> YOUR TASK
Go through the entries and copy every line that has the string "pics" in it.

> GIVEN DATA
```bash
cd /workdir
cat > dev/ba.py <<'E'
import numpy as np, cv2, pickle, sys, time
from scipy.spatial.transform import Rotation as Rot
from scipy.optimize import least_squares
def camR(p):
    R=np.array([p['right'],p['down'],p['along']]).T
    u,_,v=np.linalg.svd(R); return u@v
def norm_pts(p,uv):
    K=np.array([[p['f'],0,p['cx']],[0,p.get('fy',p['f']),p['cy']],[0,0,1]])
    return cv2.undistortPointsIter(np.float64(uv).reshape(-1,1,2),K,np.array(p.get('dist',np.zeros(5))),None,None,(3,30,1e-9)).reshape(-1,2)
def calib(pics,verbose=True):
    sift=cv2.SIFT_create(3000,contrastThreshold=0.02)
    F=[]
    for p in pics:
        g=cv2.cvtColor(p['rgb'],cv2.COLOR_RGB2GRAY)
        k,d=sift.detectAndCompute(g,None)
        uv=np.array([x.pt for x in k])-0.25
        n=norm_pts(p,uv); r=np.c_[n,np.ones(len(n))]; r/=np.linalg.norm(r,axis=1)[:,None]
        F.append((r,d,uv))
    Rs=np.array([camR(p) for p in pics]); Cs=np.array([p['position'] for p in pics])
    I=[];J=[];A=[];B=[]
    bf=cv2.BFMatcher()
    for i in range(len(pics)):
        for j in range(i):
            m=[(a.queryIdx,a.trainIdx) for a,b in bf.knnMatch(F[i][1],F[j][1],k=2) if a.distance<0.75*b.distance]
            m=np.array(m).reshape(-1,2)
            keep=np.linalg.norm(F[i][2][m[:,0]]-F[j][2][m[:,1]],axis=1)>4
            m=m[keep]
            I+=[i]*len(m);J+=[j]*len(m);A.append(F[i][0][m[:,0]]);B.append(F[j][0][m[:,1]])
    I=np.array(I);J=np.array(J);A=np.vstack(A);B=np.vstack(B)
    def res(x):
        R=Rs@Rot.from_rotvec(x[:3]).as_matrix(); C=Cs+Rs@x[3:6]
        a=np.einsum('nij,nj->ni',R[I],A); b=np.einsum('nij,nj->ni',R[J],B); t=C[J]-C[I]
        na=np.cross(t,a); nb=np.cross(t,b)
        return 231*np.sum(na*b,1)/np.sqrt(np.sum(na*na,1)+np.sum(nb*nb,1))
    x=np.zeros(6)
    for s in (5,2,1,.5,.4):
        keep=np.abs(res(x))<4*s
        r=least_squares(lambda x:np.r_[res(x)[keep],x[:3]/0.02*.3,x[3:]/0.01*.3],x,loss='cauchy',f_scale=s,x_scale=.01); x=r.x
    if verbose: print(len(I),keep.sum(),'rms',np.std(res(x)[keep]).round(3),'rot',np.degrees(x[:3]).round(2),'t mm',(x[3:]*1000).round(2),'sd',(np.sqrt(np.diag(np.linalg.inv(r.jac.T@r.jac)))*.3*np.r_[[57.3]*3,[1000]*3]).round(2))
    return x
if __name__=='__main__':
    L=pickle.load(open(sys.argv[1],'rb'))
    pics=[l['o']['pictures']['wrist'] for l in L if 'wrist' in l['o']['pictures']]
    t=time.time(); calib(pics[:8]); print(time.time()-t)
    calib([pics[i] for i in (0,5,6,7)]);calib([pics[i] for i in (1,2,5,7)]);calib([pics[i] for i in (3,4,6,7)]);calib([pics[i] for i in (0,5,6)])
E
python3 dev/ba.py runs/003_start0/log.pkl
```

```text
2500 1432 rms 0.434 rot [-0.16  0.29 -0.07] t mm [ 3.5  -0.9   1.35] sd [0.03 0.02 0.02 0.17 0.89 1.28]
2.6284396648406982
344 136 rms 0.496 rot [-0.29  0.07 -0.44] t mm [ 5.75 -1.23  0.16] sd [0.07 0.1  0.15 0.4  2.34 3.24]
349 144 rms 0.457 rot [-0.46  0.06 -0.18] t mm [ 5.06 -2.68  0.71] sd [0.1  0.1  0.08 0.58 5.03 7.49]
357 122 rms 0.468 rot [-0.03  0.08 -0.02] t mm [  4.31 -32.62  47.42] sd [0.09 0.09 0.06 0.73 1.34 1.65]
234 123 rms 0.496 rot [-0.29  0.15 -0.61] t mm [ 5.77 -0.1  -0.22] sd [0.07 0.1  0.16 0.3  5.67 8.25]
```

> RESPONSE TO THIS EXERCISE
def calib(pics,verbose=True):
    for p in pics:
    Rs=np.array([camR(p) for p in pics]); Cs=np.array([p['position'] for p in pics])
    for i in range(len(pics)):
    pics=[l['o']['pictures']['wrist'] for l in L if 'wrist' in l['o']['pictures']]
    t=time.time(); calib(pics[:8]); print(time.time()-t)
    calib([pics[i] for i in (0,5,6,7)]);calib([pics[i] for i in (1,2,5,7)]);calib([pics[i] for i in (3,4,6,7)]);calib([pics[i] for i in (0,5,6)])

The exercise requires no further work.